All of us have a number of Level 6 relationships which have developed naturally in our work and personal lives. Acuff shows us how to implement a mindset and process to substantially increase our natural “hit rate” and grow the number of Level 6 relationships.
Mindset: You have to think that relationships are important, and that you have something of value to add to others. The paradox of building relationships is that you have to be genuinely interested in others as people—not as contacts or connections—and later the benefits will come. The best advice in the book is to envision that everyone you talk to has the following words tattooed on their forehead: “Make me feel important.”
Process: Mindset is useless without a process to develop relationships and to turn those relationships into measurable results. The process is pretty simple. First you list your most important relationships, assess where each one is on the pyramid, and then create a plan to move each relationship to higher levels. You do this by increasing your touches, learning more about them as people, taking actions that will make their lives better in some ways, etc.
To learn more about people, the book suggests a list of 20 questions. I don’t agree with all of them, and I won’t remember them all anyway, so the best thing to remember is FORM: Family, Occupation, Recreation, and Motivation. Of course, the danger with lists like this is that some people will become determined to get the answers from all their contacts and will go about it in a formulaic and self-defeating way. Acuff shares ways to ask the questions properly and weave them naturally into the conversation.

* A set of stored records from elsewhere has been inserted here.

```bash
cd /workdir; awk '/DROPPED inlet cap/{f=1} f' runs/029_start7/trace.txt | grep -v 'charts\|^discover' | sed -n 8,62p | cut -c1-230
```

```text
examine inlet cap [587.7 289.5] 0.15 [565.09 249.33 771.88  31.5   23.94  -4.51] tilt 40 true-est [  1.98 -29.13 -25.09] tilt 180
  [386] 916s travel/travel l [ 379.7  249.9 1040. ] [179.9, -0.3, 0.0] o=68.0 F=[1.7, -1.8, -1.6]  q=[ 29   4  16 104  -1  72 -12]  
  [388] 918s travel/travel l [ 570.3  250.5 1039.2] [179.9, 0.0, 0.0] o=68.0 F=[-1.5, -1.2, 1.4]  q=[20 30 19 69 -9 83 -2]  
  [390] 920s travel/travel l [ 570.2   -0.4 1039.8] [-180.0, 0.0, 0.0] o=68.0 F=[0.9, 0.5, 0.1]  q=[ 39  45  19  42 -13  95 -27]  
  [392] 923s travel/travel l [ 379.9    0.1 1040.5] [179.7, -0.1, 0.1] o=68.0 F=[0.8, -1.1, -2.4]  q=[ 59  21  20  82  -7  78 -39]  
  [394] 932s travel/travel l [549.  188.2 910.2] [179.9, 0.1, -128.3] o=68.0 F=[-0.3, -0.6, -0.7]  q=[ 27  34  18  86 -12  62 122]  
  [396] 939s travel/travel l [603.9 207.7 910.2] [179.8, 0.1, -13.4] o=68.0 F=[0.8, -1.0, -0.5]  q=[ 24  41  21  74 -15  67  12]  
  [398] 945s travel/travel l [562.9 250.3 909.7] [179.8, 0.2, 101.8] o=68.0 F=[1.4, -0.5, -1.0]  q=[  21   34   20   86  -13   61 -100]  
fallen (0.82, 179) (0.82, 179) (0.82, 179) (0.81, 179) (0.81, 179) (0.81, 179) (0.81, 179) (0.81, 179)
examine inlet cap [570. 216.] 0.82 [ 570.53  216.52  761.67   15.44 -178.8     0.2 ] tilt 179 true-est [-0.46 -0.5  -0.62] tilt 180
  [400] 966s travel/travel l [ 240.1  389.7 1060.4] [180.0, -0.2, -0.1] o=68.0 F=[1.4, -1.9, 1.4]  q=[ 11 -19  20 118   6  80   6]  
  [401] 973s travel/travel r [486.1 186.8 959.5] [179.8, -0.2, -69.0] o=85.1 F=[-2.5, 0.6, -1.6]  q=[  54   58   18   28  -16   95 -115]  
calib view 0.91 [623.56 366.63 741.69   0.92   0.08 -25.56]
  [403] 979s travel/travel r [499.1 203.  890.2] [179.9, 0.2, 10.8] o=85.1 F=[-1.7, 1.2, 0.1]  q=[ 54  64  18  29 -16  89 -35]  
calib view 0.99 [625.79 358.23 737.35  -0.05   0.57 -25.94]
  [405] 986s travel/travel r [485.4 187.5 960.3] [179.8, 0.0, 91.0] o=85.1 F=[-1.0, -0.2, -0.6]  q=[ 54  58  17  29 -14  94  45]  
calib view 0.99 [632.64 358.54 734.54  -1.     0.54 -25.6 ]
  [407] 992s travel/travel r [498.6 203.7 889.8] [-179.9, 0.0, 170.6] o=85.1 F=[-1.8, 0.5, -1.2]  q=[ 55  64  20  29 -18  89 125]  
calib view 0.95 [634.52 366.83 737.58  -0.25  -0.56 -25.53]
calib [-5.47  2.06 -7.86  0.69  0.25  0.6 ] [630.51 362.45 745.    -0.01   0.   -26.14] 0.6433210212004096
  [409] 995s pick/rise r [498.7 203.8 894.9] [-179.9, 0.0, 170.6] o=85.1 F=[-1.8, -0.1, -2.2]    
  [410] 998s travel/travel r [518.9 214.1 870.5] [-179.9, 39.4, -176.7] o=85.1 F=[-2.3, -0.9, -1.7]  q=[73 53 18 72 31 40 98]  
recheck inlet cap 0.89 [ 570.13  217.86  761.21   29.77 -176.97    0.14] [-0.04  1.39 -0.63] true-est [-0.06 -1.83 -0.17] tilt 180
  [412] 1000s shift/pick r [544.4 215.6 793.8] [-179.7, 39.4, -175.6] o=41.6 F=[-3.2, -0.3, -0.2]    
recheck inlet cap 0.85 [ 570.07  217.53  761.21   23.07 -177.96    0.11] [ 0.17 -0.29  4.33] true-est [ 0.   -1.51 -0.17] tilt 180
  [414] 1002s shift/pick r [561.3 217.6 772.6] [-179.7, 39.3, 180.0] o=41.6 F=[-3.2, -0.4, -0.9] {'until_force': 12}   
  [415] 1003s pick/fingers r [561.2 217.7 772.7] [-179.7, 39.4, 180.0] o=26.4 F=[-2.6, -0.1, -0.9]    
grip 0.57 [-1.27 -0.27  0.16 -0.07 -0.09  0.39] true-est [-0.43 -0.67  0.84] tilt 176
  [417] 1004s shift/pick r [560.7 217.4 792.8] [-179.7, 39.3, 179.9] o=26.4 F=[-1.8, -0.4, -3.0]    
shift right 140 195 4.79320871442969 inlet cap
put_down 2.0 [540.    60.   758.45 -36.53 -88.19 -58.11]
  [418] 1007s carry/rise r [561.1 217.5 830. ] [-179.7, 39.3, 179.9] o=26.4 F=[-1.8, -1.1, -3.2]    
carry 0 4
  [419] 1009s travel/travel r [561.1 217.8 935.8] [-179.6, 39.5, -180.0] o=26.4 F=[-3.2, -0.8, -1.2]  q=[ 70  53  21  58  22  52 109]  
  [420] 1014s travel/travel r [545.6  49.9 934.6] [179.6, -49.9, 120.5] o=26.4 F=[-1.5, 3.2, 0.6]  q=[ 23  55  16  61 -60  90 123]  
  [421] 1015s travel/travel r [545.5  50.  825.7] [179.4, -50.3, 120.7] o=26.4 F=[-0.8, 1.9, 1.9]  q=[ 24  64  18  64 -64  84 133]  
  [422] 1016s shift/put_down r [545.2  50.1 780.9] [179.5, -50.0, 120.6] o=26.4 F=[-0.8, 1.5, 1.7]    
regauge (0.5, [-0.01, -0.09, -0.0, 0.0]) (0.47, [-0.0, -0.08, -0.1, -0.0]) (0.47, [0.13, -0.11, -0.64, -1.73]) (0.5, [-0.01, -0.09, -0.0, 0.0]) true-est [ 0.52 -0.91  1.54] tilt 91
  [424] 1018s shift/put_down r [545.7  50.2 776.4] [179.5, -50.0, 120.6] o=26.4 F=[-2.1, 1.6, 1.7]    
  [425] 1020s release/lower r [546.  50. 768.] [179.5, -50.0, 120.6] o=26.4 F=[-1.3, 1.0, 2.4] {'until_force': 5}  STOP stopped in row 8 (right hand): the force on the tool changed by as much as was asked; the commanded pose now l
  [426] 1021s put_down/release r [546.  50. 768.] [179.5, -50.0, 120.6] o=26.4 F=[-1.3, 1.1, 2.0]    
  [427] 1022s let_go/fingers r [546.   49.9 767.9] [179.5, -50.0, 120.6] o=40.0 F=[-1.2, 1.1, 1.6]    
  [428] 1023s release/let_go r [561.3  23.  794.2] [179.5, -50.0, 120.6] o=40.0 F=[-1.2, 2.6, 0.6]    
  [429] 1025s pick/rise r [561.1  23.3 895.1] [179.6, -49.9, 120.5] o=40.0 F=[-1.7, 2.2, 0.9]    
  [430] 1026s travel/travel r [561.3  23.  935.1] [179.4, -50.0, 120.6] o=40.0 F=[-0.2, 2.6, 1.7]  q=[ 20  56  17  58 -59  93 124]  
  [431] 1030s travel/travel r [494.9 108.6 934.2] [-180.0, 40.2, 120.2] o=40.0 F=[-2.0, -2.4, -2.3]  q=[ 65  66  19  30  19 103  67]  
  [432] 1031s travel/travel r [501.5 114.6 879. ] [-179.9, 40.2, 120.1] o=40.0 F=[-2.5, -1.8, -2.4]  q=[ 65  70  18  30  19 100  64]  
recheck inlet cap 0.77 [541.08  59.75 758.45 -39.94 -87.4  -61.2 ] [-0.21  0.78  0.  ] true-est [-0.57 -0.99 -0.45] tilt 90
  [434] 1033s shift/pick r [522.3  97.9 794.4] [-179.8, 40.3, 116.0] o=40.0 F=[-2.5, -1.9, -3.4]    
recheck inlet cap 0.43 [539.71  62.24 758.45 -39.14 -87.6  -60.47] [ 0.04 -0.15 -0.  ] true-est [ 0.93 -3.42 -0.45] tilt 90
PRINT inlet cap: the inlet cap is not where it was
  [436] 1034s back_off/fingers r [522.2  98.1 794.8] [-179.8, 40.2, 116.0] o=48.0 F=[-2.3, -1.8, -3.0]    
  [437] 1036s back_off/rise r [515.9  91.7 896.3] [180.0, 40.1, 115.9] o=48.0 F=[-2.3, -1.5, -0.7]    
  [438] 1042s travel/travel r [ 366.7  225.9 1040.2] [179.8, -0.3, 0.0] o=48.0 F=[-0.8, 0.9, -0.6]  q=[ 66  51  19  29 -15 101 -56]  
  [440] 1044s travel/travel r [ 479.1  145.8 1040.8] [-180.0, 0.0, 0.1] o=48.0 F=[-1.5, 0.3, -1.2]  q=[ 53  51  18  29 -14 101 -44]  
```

My own take after reading Acuff’s process is a bit different. The first thing I’ve done is turn the pyramid upside down, because it’s really a funnel. Just like a sales funnel, suspects enter at the top and closed deals emerge from the bottom, once they have gone through a codified and systematic selling/buying process. This way, you can set goals for new contacts to put in the funnel, have measurable events that will indicate objectively what the quality of a relationship is, and have goals for numbers of level 6 relationships created. At the moment, I am working through what the gates or milestones are at each level, and what are the best tactics for moving a relationship through the funnel.
The one weakness in the book is that it is a bit thin on some of this practical advice. For example, Acuff says you need goals, but his chapter on goal setting is basically the ABCs of SMART goals, with very little practical advice on what some specific goals should be, and what tactics are best at each stage. I would have loved to see a chapter entitled: “50 ways to move people up the pyramid.”
That said, everyone is different, and maybe it’s best that the reader is left to figure out specifics on his own. The important thing is to have the right mindset, make a plan to work through the process, and stick to it. The Relationship Edge can help you with the big picture, and you can fill in the colors that work best for you.